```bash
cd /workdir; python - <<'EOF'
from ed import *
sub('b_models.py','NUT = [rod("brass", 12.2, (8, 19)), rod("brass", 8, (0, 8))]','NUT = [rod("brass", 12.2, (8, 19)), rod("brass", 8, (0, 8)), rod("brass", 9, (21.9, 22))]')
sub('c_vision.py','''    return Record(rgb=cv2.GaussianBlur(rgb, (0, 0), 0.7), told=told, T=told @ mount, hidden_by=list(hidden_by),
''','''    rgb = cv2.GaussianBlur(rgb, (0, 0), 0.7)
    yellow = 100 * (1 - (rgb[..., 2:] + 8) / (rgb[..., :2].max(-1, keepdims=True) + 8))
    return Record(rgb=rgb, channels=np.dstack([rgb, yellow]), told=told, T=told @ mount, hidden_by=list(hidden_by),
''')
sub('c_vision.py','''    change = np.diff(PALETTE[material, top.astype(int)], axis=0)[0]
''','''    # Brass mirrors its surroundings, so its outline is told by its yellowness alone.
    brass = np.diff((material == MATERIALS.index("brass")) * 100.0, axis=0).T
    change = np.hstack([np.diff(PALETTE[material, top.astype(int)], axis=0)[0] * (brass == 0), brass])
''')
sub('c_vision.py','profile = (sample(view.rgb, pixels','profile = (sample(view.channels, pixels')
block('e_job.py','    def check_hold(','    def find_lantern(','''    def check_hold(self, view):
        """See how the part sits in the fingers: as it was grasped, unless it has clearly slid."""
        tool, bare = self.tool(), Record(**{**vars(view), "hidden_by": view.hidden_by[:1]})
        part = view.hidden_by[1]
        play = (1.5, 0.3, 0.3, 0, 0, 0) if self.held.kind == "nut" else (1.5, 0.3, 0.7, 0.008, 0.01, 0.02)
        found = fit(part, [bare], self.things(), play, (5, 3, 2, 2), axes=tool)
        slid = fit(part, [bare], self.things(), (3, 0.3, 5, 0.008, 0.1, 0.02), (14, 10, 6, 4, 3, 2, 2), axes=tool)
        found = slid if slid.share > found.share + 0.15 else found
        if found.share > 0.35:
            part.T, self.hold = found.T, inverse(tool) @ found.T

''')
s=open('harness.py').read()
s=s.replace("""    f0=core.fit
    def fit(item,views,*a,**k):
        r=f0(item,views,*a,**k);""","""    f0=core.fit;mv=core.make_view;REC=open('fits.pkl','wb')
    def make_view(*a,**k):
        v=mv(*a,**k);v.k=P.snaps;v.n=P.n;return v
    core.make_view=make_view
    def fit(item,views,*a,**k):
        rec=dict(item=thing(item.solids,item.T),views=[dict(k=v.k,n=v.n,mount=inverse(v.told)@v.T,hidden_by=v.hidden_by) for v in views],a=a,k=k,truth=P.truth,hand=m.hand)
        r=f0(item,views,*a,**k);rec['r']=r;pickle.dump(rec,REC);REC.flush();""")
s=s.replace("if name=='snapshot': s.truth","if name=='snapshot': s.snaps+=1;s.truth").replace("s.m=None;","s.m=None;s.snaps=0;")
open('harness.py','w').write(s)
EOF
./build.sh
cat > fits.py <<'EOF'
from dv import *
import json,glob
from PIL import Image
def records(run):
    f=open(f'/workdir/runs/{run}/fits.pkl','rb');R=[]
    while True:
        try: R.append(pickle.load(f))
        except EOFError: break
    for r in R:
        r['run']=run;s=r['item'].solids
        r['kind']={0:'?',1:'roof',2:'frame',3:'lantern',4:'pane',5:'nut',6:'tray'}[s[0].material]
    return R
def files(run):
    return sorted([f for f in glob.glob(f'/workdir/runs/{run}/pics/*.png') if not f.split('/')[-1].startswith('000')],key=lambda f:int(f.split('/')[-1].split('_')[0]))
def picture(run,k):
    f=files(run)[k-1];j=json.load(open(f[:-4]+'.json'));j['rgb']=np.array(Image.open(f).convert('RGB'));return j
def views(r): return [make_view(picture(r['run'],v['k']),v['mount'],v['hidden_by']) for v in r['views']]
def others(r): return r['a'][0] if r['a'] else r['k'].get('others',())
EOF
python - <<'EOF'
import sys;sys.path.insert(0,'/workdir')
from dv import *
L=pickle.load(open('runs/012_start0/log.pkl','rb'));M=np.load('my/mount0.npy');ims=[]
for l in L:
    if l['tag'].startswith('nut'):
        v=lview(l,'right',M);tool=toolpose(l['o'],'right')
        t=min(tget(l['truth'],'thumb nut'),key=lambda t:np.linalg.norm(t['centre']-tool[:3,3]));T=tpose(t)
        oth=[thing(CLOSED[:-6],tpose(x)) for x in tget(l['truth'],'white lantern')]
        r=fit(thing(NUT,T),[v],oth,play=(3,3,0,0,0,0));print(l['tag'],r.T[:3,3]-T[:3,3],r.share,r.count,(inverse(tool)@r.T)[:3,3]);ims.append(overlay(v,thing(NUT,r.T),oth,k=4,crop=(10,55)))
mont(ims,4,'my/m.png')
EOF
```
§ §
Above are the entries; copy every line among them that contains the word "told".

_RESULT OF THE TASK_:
sub('c_vision.py','''    return Record(rgb=cv2.GaussianBlur(rgb, (0, 0), 0.7), told=told, T=told @ mount, hidden_by=list(hidden_by),
    return Record(rgb=rgb, channels=np.dstack([rgb, yellow]), told=told, T=told @ mount, hidden_by=list(hidden_by),
''','''    # Brass mirrors its surroundings, so its outline is told by its yellowness alone.
        rec=dict(item=thing(item.solids,item.T),views=[dict(k=v.k,n=v.n,mount=inverse(v.told)@v.T,hidden_by=v.hidden_by) for v in views],a=a,k=k,truth=P.truth,hand=m.hand)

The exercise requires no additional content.